Он думал, она ударит его, повергнет в траву, испепелит на месте. Интересно, можно умереть ещё раз, когда ты уже мёртв?

– Ты не имеешь права просить за других, – заявила смерть. – Слишком много возомнил о себе?

– Я же всё вспомнил. – Нашёлся он. – Вспомнил, кто я, и как умер. Теперь я могу помочь вспомнить и ей… а может, и кому-то ещё… Я не могу здесь оставаться, я нужен сёстрам…

– Назад дороги нет ни для кого, Аластор, – отрезала смерть. – Ты мёртв. Не существует способа это изменить.

– Должен быть, – не сдавался он. – Не важно, избранный я или нет, я разбудил тебя. И я вспомнил, кто я. Ты тоже знаешь, что мне здесь не место, это твои законы!

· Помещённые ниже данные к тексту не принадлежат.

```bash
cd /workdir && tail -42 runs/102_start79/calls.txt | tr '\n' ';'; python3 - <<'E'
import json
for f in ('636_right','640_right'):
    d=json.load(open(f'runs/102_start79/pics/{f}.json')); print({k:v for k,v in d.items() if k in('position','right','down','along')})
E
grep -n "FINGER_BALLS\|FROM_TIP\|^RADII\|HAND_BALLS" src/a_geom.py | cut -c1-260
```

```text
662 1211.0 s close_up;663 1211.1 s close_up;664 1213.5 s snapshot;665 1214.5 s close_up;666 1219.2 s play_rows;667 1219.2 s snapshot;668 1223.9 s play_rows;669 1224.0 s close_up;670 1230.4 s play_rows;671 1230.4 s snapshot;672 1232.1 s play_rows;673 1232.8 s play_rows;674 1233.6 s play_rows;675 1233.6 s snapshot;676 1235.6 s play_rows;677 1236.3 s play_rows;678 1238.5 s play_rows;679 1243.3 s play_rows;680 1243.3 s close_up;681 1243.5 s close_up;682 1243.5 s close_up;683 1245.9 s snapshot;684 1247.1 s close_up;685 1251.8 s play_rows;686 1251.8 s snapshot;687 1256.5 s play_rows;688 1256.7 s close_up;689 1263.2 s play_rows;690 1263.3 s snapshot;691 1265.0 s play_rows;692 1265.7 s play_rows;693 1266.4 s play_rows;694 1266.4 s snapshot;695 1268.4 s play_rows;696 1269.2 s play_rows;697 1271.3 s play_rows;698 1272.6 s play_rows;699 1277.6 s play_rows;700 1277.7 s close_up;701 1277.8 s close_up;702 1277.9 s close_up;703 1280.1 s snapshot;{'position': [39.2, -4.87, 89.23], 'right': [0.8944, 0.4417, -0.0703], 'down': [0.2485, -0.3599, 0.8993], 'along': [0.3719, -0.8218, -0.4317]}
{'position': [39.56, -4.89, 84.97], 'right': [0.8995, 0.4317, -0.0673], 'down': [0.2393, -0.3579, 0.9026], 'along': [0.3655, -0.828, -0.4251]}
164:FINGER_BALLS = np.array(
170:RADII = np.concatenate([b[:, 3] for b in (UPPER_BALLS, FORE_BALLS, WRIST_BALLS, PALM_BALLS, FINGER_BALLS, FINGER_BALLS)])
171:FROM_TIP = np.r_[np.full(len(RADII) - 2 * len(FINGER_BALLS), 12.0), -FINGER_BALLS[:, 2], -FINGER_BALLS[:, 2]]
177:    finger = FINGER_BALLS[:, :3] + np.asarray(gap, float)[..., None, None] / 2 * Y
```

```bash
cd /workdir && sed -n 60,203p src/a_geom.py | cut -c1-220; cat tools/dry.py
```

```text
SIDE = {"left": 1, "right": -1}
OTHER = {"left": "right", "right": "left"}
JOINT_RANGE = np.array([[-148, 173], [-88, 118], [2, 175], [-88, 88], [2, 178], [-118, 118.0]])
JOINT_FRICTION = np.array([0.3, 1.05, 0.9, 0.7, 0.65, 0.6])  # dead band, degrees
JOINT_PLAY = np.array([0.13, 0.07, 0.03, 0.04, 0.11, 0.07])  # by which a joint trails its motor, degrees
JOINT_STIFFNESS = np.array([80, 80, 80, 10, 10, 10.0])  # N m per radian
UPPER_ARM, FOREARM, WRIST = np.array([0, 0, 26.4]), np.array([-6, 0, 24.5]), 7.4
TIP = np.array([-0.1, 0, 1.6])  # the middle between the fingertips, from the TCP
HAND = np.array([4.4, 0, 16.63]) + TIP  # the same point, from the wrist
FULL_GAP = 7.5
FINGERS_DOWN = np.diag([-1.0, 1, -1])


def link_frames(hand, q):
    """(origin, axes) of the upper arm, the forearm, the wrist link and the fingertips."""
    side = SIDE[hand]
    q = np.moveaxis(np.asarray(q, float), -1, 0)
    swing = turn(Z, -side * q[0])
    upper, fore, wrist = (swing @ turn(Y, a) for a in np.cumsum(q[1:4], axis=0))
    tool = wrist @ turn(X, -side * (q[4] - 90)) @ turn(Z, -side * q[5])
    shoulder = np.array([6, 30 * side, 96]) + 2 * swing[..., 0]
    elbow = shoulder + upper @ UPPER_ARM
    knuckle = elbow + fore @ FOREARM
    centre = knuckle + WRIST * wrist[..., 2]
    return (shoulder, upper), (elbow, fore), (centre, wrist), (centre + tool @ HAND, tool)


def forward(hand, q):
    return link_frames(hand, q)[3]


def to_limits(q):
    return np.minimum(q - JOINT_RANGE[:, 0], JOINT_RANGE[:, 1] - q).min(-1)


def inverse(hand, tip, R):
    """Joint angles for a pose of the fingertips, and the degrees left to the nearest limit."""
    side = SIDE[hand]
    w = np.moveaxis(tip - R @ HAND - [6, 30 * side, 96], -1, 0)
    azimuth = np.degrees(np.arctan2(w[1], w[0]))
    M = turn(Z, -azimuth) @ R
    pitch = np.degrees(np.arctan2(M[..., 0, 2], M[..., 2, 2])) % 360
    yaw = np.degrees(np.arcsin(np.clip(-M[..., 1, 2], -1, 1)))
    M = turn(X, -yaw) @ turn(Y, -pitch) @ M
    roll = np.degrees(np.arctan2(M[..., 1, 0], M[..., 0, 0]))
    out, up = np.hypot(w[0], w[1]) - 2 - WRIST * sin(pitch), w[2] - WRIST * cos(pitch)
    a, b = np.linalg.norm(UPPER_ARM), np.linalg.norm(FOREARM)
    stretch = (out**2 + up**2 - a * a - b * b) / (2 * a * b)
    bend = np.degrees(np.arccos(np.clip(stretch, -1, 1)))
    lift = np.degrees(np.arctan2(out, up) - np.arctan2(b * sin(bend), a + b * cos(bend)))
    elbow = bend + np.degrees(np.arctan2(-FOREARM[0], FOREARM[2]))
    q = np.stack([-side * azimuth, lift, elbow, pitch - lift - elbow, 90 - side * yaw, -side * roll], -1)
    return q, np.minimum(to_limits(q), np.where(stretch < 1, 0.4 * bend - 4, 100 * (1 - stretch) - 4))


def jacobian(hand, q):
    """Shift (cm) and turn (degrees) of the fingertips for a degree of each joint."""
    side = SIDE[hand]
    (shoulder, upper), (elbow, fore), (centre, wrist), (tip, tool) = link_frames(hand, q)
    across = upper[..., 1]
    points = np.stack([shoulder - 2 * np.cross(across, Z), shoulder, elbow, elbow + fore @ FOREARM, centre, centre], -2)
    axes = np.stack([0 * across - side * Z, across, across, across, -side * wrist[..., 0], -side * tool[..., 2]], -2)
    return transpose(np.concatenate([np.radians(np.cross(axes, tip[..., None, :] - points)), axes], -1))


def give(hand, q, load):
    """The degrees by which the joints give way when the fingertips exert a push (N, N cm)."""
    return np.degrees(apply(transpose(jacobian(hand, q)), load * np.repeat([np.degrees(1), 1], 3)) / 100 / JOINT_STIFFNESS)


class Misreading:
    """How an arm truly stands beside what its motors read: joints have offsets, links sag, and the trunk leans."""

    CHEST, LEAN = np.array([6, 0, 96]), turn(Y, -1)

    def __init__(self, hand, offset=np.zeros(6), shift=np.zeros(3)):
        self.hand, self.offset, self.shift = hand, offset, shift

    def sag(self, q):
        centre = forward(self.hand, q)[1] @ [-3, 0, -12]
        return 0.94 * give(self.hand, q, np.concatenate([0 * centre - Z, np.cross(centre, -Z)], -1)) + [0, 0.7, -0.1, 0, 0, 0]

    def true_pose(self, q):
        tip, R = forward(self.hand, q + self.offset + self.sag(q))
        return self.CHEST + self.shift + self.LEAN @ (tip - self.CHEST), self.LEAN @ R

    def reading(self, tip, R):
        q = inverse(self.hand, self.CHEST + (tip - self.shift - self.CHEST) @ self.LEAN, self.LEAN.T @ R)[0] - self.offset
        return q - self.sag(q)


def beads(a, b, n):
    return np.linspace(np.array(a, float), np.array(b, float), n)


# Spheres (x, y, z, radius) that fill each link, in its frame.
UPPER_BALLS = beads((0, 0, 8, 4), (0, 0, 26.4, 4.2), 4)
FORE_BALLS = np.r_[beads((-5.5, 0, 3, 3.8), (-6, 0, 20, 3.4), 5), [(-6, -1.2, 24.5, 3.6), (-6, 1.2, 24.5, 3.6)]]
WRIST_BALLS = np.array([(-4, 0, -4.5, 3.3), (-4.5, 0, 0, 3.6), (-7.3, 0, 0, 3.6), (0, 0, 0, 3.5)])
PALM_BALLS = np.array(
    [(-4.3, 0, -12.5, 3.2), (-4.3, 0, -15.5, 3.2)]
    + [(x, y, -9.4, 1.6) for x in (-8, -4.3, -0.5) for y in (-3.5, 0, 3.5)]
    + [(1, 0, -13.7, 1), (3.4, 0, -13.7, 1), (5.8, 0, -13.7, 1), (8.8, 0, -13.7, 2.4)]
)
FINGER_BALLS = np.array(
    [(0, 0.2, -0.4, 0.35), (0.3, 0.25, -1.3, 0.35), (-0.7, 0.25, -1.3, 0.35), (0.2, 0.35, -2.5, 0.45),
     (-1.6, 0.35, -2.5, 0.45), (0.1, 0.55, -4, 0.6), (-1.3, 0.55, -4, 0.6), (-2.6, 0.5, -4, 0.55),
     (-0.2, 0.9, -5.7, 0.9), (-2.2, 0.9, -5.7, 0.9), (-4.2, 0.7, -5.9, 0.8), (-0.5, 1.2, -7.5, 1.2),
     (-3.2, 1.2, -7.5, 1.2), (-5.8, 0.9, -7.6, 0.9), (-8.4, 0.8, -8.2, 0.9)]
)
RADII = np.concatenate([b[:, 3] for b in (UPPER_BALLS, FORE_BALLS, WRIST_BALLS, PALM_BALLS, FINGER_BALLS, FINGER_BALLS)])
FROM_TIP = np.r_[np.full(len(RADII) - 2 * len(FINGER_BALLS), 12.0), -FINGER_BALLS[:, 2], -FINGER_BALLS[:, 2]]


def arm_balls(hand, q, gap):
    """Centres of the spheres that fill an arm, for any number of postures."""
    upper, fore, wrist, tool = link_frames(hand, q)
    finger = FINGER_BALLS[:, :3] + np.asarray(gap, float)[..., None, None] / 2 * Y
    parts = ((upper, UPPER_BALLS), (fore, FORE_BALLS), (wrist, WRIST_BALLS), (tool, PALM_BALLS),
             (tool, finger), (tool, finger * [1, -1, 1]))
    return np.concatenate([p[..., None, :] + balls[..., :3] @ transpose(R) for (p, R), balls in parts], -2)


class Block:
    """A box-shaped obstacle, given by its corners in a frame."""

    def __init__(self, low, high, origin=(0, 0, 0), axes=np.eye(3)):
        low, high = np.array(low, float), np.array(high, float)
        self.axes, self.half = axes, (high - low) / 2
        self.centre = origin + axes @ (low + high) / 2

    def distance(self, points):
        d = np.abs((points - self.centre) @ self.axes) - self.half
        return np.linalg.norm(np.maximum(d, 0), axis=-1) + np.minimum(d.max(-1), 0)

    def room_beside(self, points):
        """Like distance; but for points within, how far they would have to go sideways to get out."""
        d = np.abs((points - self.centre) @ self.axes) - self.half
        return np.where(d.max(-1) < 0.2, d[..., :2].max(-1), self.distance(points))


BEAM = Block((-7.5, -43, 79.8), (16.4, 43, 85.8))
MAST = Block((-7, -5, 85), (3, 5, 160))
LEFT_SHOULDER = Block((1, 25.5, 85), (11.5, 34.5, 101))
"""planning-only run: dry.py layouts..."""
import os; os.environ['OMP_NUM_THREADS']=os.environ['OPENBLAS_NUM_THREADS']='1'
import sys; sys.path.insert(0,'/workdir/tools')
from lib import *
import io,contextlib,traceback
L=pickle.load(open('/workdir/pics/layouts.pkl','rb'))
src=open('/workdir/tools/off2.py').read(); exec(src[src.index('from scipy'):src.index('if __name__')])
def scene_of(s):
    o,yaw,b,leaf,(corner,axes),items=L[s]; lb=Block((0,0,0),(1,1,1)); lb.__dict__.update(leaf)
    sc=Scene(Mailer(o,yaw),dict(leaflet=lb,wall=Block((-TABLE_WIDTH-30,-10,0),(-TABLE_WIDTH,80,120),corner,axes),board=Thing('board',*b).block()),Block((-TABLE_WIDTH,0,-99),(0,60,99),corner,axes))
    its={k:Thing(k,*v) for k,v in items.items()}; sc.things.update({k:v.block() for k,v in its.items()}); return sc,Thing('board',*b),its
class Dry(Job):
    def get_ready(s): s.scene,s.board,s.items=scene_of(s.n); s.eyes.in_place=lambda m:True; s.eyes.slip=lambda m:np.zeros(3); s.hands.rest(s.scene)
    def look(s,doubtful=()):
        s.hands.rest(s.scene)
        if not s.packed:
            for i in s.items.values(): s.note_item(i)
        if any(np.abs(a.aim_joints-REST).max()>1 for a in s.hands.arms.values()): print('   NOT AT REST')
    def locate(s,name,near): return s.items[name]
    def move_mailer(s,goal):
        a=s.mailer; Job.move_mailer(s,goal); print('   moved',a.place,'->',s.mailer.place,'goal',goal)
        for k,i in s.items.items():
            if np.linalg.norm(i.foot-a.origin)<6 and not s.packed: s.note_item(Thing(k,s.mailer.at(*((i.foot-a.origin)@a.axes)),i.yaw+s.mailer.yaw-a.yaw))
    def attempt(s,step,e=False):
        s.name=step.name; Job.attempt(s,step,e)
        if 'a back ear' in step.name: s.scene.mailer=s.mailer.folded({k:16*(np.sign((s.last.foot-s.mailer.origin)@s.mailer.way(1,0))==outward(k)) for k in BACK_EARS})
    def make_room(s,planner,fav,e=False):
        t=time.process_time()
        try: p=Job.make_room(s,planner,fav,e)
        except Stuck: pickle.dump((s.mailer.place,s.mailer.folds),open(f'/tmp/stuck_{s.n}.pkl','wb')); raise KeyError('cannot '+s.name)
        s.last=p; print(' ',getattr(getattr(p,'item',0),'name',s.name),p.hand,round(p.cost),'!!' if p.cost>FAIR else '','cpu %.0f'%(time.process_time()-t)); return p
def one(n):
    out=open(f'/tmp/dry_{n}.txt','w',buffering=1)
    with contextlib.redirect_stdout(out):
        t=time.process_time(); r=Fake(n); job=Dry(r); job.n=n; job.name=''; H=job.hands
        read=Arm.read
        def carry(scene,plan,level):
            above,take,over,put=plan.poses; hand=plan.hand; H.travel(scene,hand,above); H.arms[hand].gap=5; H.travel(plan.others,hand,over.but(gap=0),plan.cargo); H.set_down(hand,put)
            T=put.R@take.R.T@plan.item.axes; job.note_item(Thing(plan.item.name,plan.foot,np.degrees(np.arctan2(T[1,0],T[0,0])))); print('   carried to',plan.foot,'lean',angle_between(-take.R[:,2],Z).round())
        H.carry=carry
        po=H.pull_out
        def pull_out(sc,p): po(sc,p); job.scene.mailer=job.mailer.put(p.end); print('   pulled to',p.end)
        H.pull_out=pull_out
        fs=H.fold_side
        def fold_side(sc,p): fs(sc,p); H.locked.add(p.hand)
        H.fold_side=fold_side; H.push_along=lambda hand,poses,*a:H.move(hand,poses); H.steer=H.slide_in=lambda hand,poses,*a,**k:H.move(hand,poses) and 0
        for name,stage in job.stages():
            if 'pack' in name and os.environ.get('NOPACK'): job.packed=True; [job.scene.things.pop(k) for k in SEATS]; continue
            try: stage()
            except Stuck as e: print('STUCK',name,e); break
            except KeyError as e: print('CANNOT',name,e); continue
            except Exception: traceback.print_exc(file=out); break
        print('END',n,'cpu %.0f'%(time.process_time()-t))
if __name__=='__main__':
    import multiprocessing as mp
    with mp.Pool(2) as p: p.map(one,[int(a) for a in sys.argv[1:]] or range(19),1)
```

– Ты ничего не знаешь об этом мире и его законах! – сказала Персефона. – Та загадка и миссия пробудить ото сна смерть – была не для тебя! Хочешь найти выход? Тебе придётся пойти со мной, и я покажу тебе все возможные. – Она снова протянула ему руку, и на этот раз Аластор, не раздумывая, сжал её в своей.